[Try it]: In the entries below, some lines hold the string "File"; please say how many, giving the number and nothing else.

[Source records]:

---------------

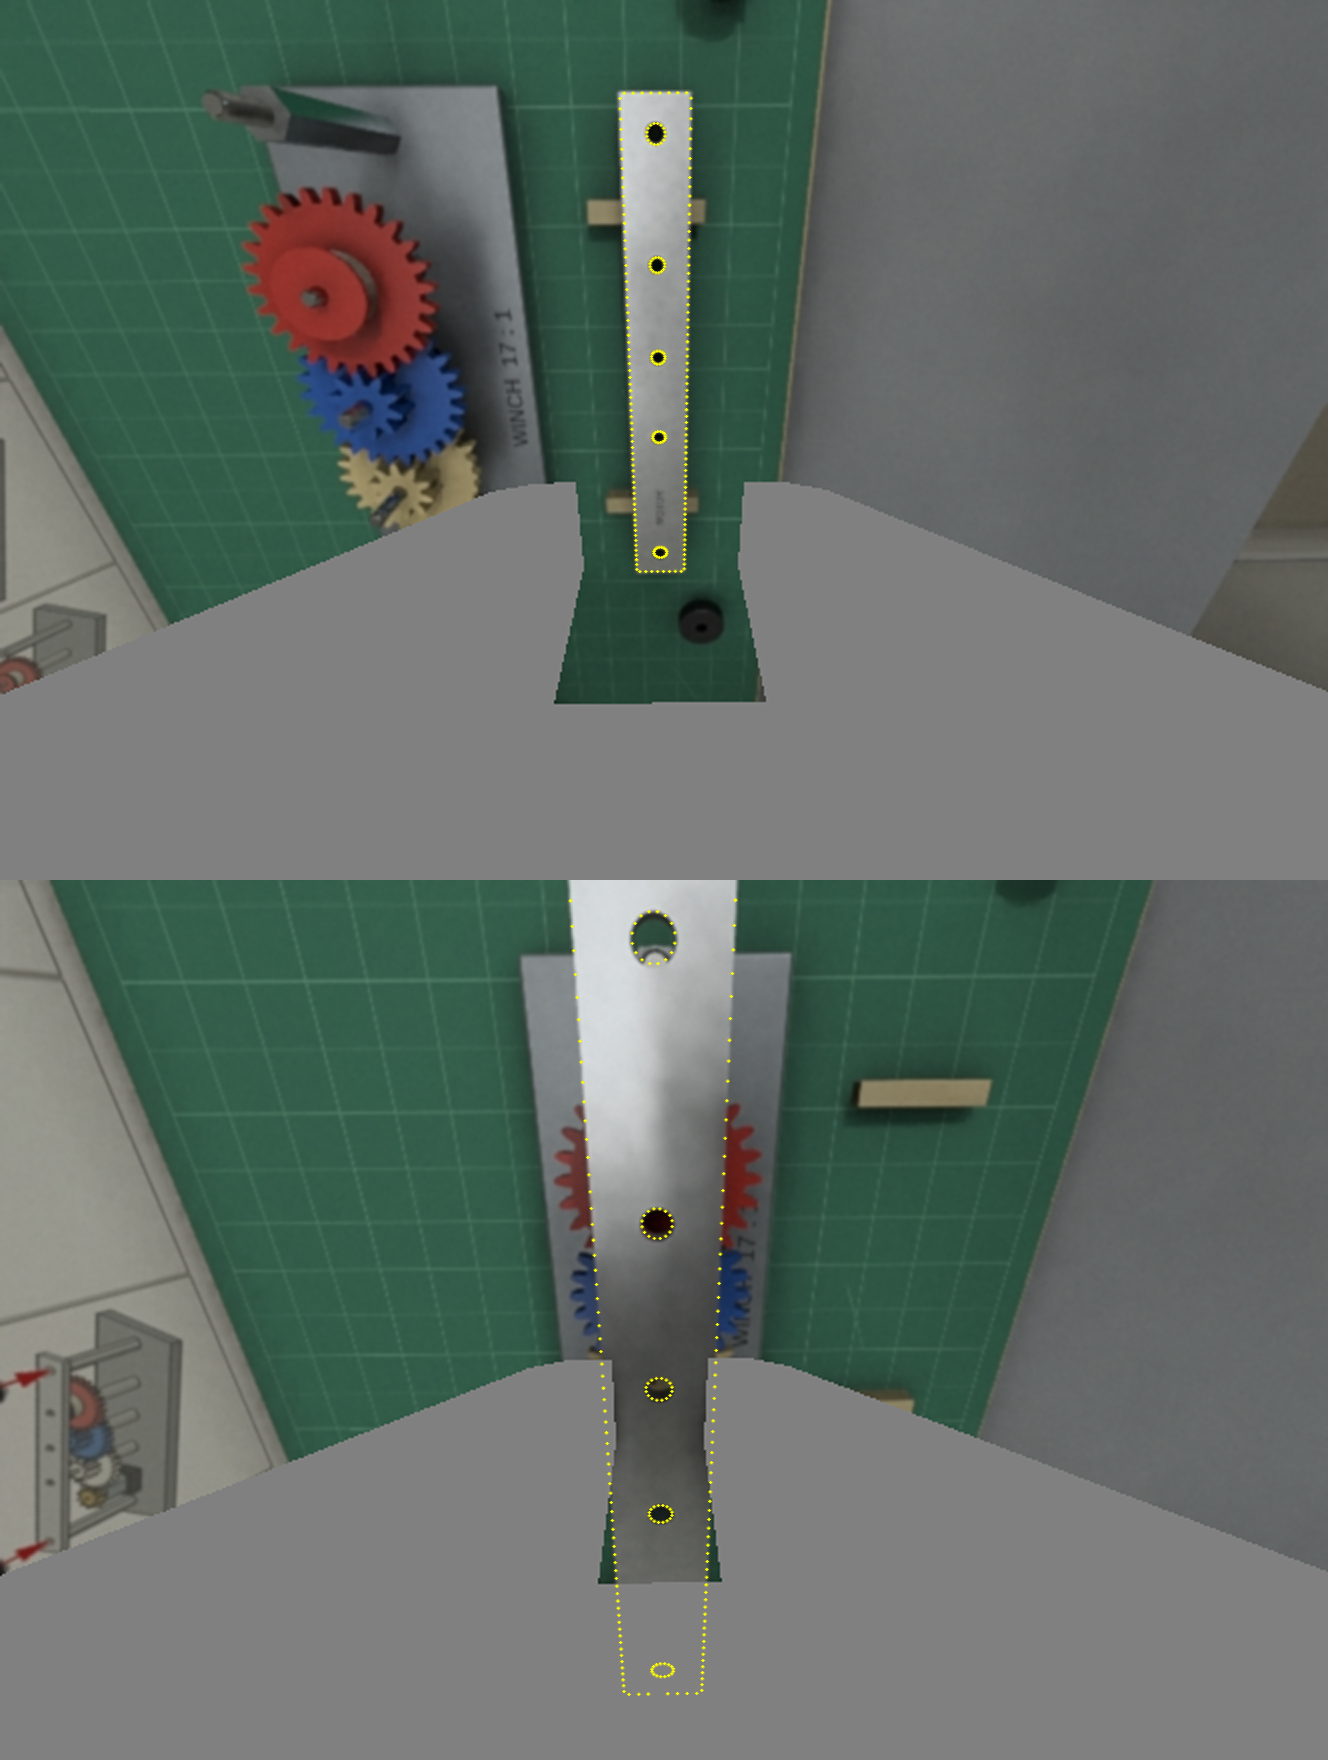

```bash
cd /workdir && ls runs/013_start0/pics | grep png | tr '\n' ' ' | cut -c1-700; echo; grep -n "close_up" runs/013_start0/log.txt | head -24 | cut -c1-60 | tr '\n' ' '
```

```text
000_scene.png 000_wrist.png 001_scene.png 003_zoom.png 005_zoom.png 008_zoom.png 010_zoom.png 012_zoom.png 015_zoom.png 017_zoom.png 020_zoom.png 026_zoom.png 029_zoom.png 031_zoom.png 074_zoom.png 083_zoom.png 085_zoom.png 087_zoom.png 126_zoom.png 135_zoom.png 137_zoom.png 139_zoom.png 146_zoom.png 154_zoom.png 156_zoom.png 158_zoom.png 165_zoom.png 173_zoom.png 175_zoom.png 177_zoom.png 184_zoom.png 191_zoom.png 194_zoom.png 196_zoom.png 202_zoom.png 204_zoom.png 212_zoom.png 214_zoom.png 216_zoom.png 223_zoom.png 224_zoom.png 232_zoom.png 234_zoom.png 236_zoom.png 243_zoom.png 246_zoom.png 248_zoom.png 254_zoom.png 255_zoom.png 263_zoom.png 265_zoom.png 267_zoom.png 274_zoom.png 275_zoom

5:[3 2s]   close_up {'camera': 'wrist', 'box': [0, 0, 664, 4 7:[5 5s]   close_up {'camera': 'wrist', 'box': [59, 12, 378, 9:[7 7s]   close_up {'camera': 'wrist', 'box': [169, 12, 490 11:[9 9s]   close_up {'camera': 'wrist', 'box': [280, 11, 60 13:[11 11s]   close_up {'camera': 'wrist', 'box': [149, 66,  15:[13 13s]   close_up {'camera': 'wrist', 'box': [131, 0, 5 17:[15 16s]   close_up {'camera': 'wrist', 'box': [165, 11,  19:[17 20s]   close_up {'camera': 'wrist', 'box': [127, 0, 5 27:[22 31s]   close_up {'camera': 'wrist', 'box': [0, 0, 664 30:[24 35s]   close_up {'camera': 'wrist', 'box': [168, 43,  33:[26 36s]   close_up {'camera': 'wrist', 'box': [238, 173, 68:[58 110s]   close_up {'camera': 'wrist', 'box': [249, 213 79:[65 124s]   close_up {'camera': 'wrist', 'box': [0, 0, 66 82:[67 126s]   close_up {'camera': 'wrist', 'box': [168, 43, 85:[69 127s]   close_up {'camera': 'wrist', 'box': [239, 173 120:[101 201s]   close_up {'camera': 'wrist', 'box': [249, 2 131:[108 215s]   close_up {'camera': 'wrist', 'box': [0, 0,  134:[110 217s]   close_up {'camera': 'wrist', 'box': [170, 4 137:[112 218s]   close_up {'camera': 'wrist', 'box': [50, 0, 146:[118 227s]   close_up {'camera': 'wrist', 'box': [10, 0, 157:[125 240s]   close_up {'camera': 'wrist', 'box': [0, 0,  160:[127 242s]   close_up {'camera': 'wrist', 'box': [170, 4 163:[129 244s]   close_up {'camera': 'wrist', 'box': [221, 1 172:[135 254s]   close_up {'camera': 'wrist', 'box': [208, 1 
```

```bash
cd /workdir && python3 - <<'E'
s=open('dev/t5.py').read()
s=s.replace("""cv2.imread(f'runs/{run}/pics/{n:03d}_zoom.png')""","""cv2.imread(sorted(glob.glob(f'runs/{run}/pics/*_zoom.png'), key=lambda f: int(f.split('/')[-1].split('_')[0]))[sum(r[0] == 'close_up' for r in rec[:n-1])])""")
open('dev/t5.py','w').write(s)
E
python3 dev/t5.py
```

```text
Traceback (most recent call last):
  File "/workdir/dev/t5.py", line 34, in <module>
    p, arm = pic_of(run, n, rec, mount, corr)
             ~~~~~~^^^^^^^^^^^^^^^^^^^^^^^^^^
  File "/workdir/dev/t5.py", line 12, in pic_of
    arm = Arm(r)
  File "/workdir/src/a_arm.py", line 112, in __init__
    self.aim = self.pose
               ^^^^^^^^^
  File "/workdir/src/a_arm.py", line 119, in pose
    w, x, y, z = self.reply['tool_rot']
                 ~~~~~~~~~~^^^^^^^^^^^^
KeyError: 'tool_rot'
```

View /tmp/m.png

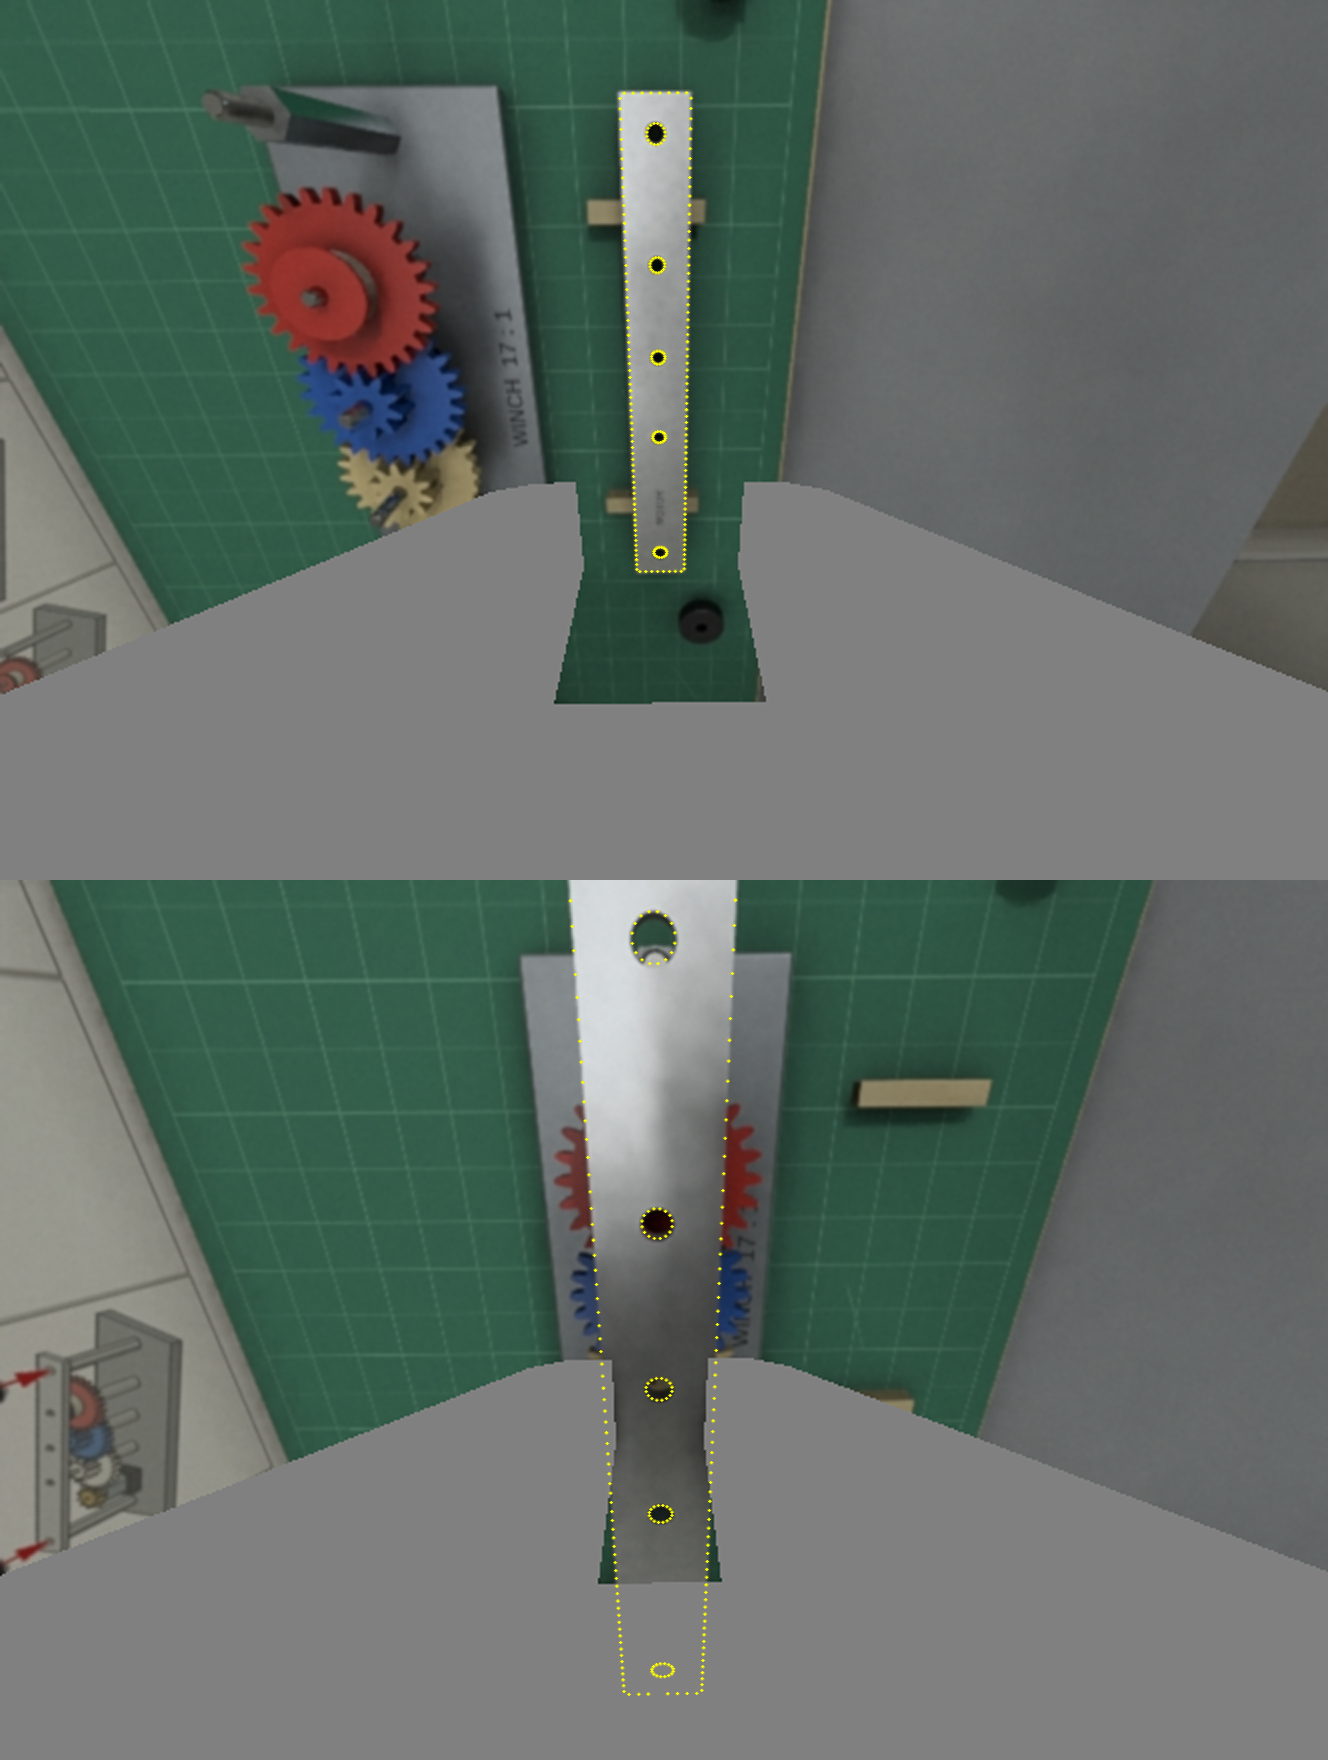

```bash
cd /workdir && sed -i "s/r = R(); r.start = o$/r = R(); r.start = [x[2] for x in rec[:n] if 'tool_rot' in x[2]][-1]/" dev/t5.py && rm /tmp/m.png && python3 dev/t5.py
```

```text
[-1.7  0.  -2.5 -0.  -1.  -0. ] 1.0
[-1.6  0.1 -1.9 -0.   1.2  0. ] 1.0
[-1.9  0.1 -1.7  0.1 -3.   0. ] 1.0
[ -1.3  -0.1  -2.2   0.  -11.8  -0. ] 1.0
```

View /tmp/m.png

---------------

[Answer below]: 4